Скамейки, травка. Прогулочная территория дома-интерната № 3. По травке медленно и молча гуляют Дима и Валя Виленская. Мне кажется, что они держатся за руки.
– А что это значит? – спрашиваю я. – Они что, могут… иметь отношения?
– Может возникнуть привязанность, – кивает главврач. – Покрепче, чем у здоровых людей…
Мы со Светланой обмениваемся быстрыми взглядами.
– Кстати, у нас уже было два таких случая, когда привязанность приводила к полному психическому выздоровлению, а потом проходила.
– Проходила? – переспрашивает Светлана Виленская.
– Да.
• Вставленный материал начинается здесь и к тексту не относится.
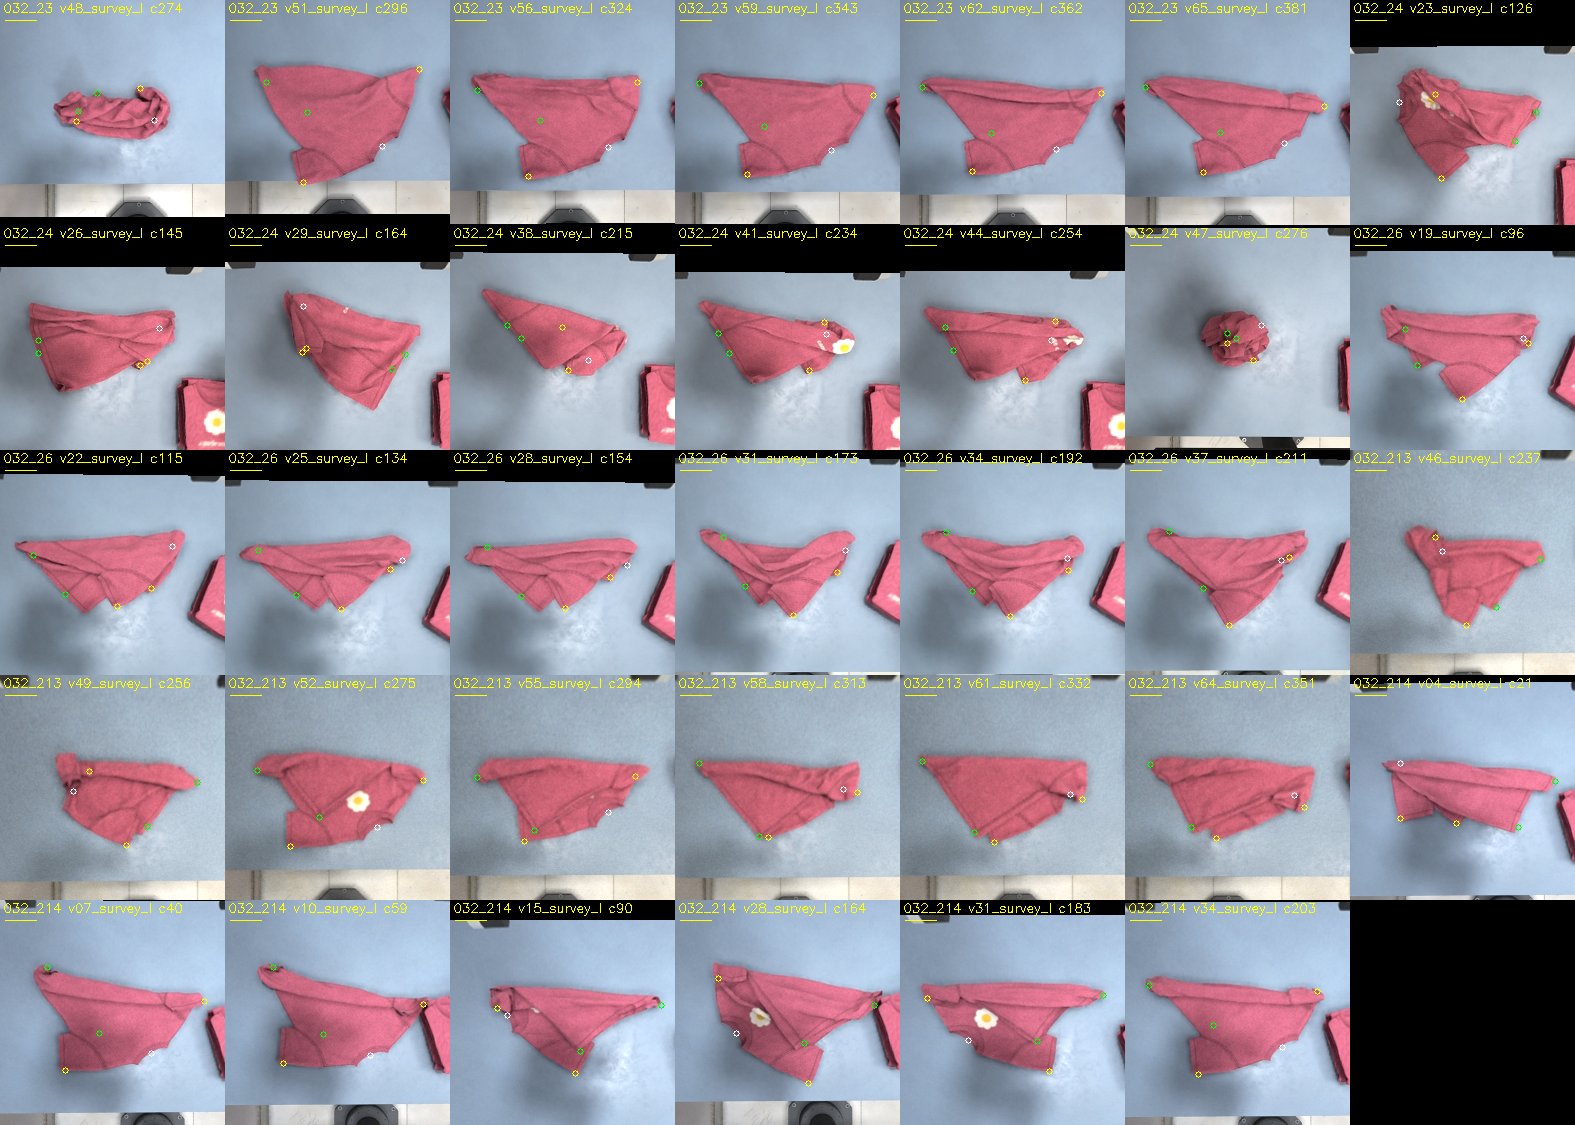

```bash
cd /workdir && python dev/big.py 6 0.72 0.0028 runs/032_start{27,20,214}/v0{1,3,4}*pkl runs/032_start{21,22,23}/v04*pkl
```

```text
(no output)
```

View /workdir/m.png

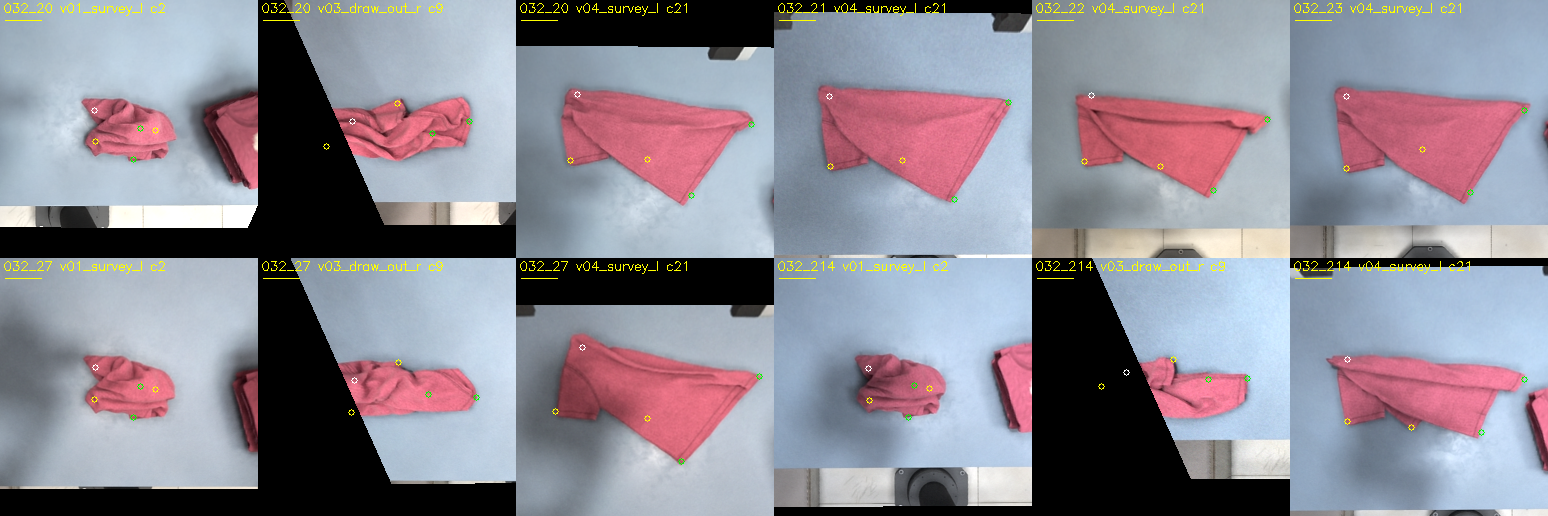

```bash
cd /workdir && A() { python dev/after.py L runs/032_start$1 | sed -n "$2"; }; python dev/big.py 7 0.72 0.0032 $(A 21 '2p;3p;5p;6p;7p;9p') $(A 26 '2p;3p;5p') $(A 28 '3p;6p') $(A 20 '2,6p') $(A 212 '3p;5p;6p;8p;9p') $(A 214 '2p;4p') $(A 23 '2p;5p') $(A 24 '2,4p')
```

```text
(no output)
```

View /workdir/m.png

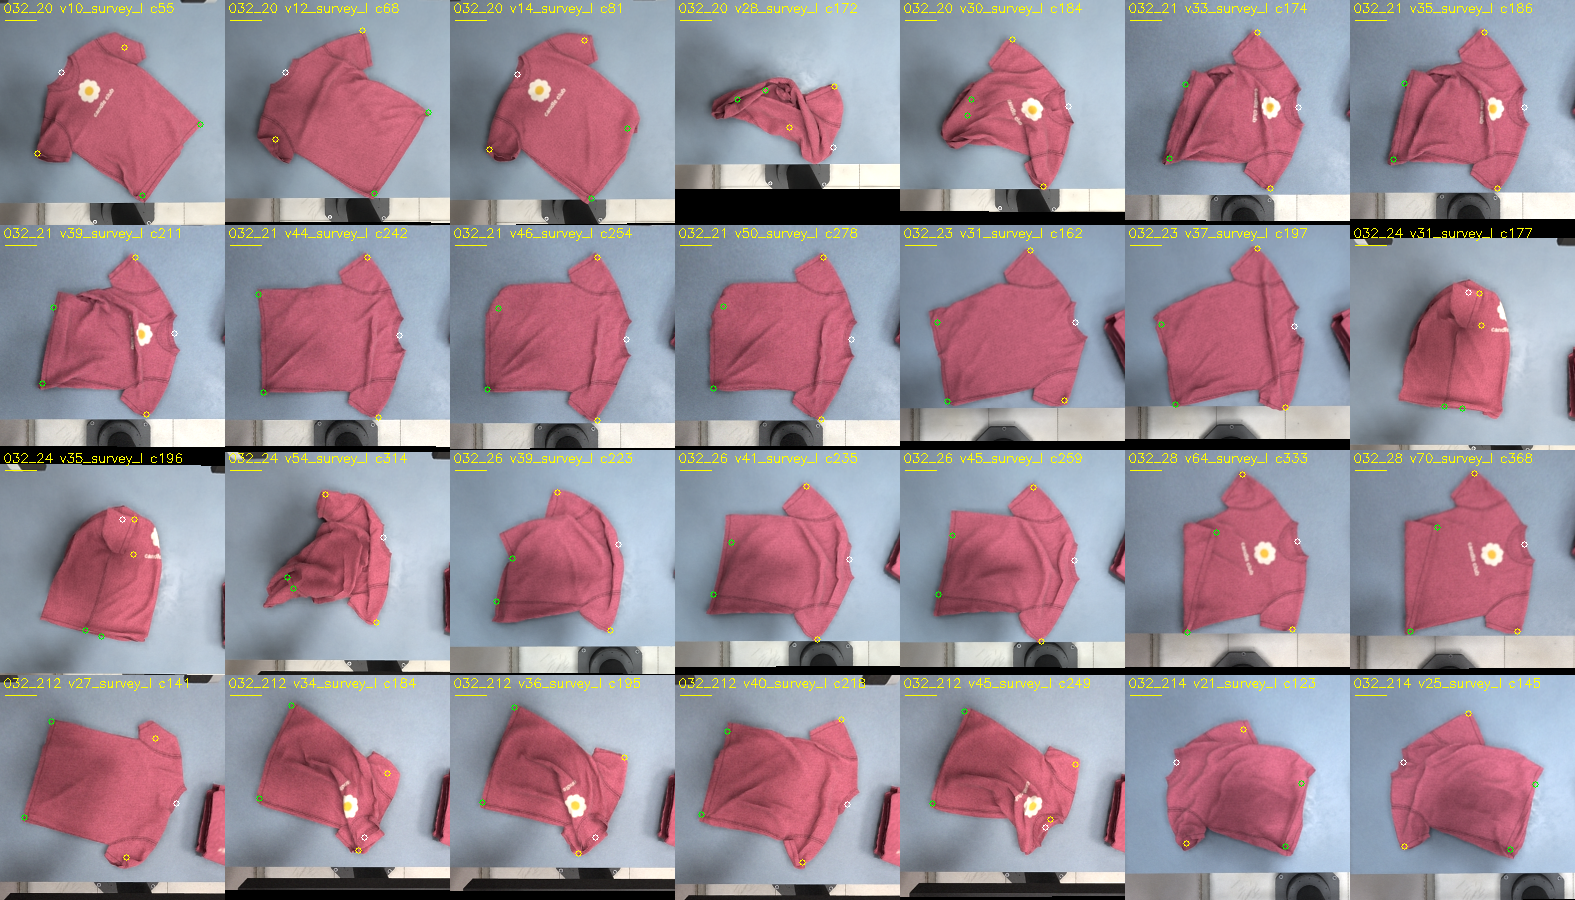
Она возникает как лекарство, но действует только на время заболевания. Пациенту возвращается цельность натуры и цельность восприятия мира.
Я слушаю главврача и продолжаю наблюдать за Димой и Валей. На Диме – синий шерстяной спортивный костюм. На Вале тот же длинный, до лодыжек, фиолетовый халат. Они вдруг останавливаются и поворачиваются друг к другу. Смотрят в глаза. Мне кажется, они сейчас поцелуются. Мне даже этого хочется, хотя и неприятно оттого, что поцелуй увидит главврач. Вот если бы у окна сейчас стояли только мы со Светланой! И увидели бы их поцелуй! Возможно, мы могли бы почти сознательно повторить их взгляды и движения.
Но Дима и Валя просто смотрят друг другу в глаза. Они неподвижны.
– Они дополняют друг друга, – говорит главврач. – Цветотерапия хоть и не помогла, зато познакомила их. Теперь они настраиваются на волну единого восприятия окружающего мира.
– А когда едят, они вместе садятся? – спрашивает вдруг Светлана.
– Да, друг против друга.
Я вспоминаю сегодняшний обед в придорожном кафе.
– Они разговаривают за едой? – спрашиваю я.
– Если б они могли легко разговаривать между собой, им бы тут нечего было делать.
Я перевожу взгляд с главврача на Светлану. Она отвлекается от окна и тоже смотрит на меня.
Мне хочется что-то сказать ей. И я бы наверняка сказал, но присутствие врача меня стесняет.
«А вдруг мы с ней такие же, как Дима с Валей?» – думаю я.
«Пора в Киев», – думает Светлана, глядя на меня.
– У меня в 17.30 встреча, – говорит она и, заметив в моих глазах понимание, переводит взгляд на Диму и Валю.
– К понедельнику бумаги будут готовы, – говорит главврач, понимая, что вот-вот мы распрощаемся.